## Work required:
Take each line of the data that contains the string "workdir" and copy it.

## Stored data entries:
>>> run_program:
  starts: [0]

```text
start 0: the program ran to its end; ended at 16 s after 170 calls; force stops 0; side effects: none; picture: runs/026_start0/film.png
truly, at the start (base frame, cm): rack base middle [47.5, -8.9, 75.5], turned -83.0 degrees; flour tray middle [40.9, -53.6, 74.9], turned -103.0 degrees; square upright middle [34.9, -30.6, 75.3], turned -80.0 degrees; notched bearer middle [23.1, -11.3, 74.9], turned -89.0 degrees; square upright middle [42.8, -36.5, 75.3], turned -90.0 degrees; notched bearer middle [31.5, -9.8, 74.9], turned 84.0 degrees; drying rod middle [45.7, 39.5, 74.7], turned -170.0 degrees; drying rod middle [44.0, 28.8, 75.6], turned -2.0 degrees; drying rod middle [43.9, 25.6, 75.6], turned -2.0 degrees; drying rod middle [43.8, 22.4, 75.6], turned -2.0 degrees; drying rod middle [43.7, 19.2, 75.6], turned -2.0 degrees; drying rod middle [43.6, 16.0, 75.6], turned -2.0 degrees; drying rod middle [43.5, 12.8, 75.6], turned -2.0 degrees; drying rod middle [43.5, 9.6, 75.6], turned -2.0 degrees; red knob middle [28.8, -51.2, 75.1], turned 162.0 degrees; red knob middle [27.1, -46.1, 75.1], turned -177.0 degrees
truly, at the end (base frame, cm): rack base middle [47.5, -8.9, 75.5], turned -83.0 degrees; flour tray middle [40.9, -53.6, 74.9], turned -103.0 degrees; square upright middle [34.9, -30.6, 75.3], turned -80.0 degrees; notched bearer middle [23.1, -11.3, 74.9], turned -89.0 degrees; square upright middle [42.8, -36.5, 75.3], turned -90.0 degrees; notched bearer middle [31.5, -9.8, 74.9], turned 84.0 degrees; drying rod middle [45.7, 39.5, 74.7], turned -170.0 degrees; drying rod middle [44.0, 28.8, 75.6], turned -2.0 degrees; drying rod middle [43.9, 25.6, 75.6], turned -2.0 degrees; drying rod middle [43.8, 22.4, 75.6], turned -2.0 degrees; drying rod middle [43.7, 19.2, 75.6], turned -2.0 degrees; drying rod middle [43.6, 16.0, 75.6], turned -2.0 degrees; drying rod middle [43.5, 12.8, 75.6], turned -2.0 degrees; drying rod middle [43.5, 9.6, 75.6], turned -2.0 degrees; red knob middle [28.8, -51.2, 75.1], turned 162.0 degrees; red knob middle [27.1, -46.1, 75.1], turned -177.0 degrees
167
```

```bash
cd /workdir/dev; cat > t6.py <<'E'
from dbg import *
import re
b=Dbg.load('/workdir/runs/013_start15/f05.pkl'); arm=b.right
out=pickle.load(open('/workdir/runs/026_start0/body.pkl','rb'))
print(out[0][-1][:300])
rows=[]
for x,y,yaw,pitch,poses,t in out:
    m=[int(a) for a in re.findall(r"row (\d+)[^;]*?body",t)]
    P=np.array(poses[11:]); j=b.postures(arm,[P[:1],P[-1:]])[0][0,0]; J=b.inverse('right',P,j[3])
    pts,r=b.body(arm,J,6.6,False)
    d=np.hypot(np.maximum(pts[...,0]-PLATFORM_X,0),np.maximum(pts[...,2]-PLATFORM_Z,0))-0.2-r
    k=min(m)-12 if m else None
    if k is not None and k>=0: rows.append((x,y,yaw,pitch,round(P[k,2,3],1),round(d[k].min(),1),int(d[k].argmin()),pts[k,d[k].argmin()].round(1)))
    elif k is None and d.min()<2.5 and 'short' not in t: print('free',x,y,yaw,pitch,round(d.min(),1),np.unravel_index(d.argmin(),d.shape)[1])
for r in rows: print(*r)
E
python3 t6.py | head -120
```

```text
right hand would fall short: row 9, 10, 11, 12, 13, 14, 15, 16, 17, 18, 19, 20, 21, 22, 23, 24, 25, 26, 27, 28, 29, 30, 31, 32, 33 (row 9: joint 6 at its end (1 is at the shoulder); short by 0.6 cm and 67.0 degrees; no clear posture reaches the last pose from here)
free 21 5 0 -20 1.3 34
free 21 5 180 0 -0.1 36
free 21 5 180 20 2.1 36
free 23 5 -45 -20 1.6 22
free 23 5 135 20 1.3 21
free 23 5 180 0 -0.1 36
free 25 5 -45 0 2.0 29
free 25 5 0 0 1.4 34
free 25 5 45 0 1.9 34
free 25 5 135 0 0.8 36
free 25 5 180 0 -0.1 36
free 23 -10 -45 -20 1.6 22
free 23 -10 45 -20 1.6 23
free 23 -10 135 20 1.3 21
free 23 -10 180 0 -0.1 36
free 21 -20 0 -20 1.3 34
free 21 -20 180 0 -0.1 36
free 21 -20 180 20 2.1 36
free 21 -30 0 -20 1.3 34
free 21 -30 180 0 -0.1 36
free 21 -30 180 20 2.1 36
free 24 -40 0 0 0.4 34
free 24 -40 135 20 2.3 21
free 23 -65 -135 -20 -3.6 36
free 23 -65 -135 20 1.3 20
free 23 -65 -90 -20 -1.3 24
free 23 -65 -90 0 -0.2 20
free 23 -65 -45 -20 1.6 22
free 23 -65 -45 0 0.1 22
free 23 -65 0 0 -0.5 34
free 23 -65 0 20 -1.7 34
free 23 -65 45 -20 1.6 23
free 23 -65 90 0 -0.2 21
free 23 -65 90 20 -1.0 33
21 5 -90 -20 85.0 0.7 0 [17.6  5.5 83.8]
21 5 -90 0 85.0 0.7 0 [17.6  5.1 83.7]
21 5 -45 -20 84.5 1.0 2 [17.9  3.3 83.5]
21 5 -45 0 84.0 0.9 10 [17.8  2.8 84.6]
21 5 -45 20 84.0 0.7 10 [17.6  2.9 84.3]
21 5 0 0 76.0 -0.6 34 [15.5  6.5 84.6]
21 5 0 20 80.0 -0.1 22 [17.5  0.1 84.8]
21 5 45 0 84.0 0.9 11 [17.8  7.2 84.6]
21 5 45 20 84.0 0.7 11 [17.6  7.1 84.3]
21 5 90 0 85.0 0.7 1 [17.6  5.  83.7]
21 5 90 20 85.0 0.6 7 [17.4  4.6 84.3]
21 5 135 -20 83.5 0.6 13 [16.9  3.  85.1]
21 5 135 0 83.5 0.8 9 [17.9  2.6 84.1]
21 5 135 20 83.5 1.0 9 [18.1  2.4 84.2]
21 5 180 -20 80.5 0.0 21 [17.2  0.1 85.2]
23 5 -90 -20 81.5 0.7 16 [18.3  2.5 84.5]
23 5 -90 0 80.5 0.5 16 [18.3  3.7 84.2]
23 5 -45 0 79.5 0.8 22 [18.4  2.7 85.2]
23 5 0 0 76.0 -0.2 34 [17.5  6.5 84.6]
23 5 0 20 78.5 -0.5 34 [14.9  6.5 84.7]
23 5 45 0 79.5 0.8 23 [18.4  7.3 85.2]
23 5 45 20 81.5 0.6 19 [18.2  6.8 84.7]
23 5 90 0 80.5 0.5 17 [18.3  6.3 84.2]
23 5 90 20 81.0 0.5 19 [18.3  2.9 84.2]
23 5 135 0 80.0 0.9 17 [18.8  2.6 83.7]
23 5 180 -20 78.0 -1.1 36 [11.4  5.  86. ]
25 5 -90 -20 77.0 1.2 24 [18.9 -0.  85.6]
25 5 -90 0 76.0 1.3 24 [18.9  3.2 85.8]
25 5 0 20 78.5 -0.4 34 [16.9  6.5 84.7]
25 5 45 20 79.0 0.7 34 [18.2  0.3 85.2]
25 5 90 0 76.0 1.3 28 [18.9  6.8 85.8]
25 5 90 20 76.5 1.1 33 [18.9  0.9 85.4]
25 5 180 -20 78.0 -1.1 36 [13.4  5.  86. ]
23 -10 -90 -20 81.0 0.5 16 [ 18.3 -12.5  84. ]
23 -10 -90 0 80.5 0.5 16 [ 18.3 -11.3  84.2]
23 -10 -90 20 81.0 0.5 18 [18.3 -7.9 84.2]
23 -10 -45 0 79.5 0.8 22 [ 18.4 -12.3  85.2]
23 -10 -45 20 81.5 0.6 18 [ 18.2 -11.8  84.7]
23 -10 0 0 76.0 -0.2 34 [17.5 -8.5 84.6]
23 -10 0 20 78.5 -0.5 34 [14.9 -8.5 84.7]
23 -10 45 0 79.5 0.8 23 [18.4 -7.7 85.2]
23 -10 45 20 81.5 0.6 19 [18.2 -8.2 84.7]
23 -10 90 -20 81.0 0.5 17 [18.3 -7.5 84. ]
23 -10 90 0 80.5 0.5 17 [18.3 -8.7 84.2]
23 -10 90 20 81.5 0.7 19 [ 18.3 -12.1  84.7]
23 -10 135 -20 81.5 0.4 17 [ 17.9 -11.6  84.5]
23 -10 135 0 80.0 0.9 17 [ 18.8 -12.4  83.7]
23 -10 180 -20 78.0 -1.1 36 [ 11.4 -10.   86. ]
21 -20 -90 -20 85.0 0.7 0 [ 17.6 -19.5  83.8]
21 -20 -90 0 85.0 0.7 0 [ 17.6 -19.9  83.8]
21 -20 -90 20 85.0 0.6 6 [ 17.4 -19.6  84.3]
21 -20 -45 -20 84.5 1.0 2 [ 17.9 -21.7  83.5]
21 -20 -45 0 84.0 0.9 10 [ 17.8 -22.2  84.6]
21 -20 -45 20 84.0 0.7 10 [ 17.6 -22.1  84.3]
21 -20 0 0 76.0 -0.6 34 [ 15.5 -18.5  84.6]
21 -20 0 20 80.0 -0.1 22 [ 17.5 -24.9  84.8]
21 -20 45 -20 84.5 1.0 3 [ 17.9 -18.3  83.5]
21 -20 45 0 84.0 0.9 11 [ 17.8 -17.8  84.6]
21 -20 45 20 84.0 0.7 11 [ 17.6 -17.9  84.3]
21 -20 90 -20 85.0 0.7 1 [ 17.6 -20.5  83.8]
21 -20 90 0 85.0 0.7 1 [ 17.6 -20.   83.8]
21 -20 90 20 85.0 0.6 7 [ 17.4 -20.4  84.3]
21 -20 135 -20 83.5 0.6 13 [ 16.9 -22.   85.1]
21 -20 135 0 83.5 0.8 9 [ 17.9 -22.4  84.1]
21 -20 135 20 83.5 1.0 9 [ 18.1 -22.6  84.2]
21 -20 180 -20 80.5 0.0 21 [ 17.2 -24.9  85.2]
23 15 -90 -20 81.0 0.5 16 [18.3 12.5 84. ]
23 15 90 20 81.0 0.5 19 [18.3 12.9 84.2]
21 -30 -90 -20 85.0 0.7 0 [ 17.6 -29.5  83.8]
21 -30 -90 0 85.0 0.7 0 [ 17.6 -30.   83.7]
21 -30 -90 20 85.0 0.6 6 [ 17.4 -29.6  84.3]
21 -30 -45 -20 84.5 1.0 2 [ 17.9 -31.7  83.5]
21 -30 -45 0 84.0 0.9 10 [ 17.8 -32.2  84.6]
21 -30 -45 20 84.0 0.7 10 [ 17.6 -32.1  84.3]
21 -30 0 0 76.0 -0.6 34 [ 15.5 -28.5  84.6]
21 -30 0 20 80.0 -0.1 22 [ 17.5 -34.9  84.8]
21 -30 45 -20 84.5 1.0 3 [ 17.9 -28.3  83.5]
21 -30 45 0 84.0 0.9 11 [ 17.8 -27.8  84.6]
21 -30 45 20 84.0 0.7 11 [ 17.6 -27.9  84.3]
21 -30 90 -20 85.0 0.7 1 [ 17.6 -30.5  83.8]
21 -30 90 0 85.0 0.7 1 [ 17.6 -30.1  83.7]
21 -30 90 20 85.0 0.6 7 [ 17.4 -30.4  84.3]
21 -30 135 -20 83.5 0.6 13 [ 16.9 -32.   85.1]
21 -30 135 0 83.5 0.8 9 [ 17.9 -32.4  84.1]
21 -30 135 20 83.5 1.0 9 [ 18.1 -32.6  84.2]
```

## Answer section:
cd /workdir/dev; cat > t6.py <<'E'
b=Dbg.load('/workdir/runs/013_start15/f05.pkl'); arm=b.right
out=pickle.load(open('/workdir/runs/026_start0/body.pkl','rb'))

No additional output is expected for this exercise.